Berliner Arbeitsmarkt: Mehr Männer arbeiten weniger
Zahl der fest Beschäftigten steigt, auch weil Teilzeitjobs zunehmen. Männern nehmen sich Zeit für die Familie. Arbeitgeber bieten weniger Vollzeitstellen an.
Immer mehr Männer in Berlin arbeiten Teilzeit. Das geht aus neuen Zahlen hervor, die das Amt für Statistik Berlin-Brandenburg in dieser Woche veröffentlicht hat. Saß vor zehn Jahren nur jeder dreizehnte männliche sozialversicherungspflichtige Beschäftigte nicht auf einer vollen Stelle, hatte im Sommer 2010 schon jeder Achte einen Teilzeitjob. Nach wie sind Jobs mit reduzierter Stundenzahl aber eine Domäne der Frauen: Im Jahr 2000 arbeitete jede vierte angestellte Berlinerin in Teilzeit, heute ist es jede Dritte. Insgesamt gab es im vergangenen Sommer 246.400 Teilzeitbeschäftigte an der Spree. Damit ist ihre Zahl in den vergangenen zehn Jahren um ein Drittel gestiegen.

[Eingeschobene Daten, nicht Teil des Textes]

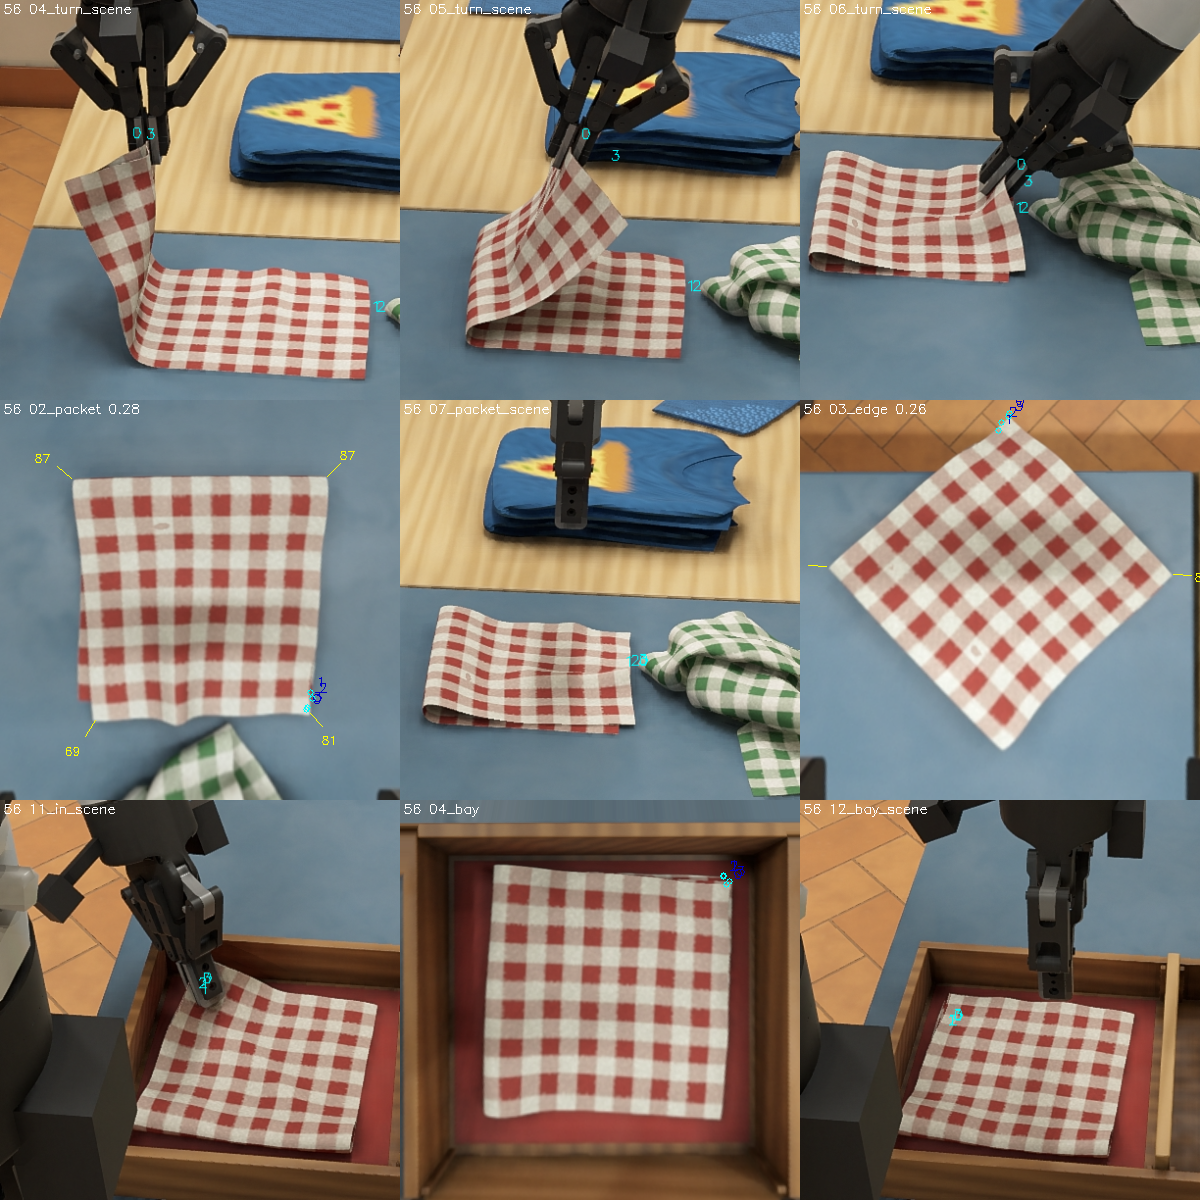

Mehr Männer engagierten sich heute in der Familie, erklärt Susanne Wanger, Sozialwissenschaftlerin beim Institut für Arbeitsmarkt- und Berufsforschung (IAB) in Nürnberg, die Entwicklung. Das sei aber nur eine mögliche Ursache für die Zunahme von Teilzeitstellen. Aus bundesweiten Untersuchungen sei auch bekannt, dass ältere Frauen und Männer häufig in Teilzeit arbeiteten - bevor sie dann in die Rente gehen.
Eine weniger erfreuliche Erklärung hat Andreas Splanemann, Sprecher der Dienstleistungsgewerkschaft Ver.di Berlin-Brandenburg. Er höre öfters, dass Arbeitgeber nur Teilzeitstellen anböten, obwohl die Beschäftigten mehr arbeiten wollten. "Die werden unter Druck gesetzt, etwa im Einzelhandel. Ihnen wird gesagt, dass sie Teilzeit arbeiten müssen oder andere Angestellte entlassen werden", berichtet Splanemann. Mit dem Verdienst kämen sie kaum aus.
Die Zunahme von Stellen mit reduzierter Stundenzahl ist Teil einer Entwicklung hin zu mehr sozialversicherungspflichtiger Beschäftigung: Insgesamt hatten 1,12 Millionen Berlinerinnen und Berliner im Juni 2010 einen sozialversicherungspflichtigen Arbeitsplatz, teilte das Amt für Statistik weiter mit. Das sind ungefähr wieder so viele wie zur Jahrtausendwende. Bis 2005 waren feste Jobs bis drastisch abgebaut worden.
Richtig freuen mag sich Dieter Pienkny, Sprecher des Deutschen Gewerkschaftsbunds in Berlin und Brandenburg, dennoch nicht. "Man muss genau hinschauen, welche Qualität diese Jobs haben." Die könnten sozialversicherungspflichtig, aber trotzdem prekär sein, sagt Pienkny. Der Trend gehe zu Teilzeitarbeit, Projektarbeit und befristeten Jobs. Zudem arbeiteten 35 Prozent der Sozialversicherungspflichtigen in Berlin im Niedriglohnbereich. Als Beispiel nennt Pienkny Friseursalons, Copyshops, das Hotel- und Gaststättengewerbe und die Bewachungsbranche. "Sie verdienen 1.200 bis 1.300 Euro brutto. Das ist hart an der Armutsgrenze."